Her father had just returned from one of his longer trading routes and was sitting by the fire watching his lovely daughter embroider one of her stockings with pink wildflowers. She had grown to be the picture of her mother and he could not help but wonder if he had not done something wrong in not providing another maternal figure in her life. This question had been troubling him for many months now and he had finally decided upon a solution.

"Adela my pet, can I ask you something?" her father asked quietly staring into the fire.

"Of course, " she replied but did not look up from her needle work.

"If there were someone in the house that you could go to and talk about certain things with would you do it?" he asked hurridly.

Adela looked up with a puzzled look on her face. "I do have someone that I talk to all the time father if thats what you mean. Its you." she went on with her work.

"No, no dear thats not what I meant at all. I was thinking particularly about questions of a more feminine quality." he replied sounding flustered.

That arrested her attention. Whatever her father could be flustered was never used to describe him. She set aside her work and gave him her full attention much to the chagrin of her floundering father.

"Father, I talk to you about everything. If there is something I need to ask that pertains more particularly to a women I have always asked Betsy or cook. They always tell me what I need to know."
"Yes, but what if you had someone you could ask such questions and converse with in your own family?"

"I think that would be wonderful!" Adela answered quickly and jubilantly.

Her father was startled by her seeming joy.

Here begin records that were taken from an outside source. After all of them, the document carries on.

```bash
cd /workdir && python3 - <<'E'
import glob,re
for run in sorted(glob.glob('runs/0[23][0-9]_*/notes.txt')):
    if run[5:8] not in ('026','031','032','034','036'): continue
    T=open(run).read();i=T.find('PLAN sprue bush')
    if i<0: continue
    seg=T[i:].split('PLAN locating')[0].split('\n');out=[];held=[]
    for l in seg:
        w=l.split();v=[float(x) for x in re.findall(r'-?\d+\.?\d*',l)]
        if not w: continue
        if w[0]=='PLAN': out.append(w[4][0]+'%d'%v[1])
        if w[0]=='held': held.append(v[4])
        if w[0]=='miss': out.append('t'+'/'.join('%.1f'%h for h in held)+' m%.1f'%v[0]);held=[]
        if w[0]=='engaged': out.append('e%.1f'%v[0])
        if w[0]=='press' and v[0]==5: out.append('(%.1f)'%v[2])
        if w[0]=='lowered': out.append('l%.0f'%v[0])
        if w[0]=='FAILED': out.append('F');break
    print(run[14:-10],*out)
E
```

He had not expected such acceptance of his rather delicate idea.

"I didn't think mother had a sister, did she? Could she come to live with us here?" Adela asked excitedly certain she had hit upon what her father was trying to desperately to communicate. She was surprised to see him suddenly sink back into his chair with a look of growing desperation marring his features.

"No, no dear, that is not what I meant at all. Your mother had no sister and neither do I. I was thinking perhaps I could ask another women to come live with us."

Adela was quite surprised. "Who father?"
"Well, I met a woman on one of my travels that was very fine and she promised me she would come to live with us if I asked her to do so." Her father explained still treading delicately around the subject her desperately hoped his daughter would catch onto.

She looked at him gravely and replied, "Father I love you dearly and I would have no scruples about such things but wouldn't the villages gossip dreadfully?"
"Why should they?"

Now it was her turn to be flustered. "Well father, I am not very adept at explaining such things but it seems to me that an unmarried man and an unmarried women should not be living in the same close quarters. It could provoke very cruel talk and I don't think...."

Here her father interrupted her with a look of horror on his face. " Oh no!" He said hurredly. "I meant nothing of the sort! I fully intended to wed her before she entered this house!"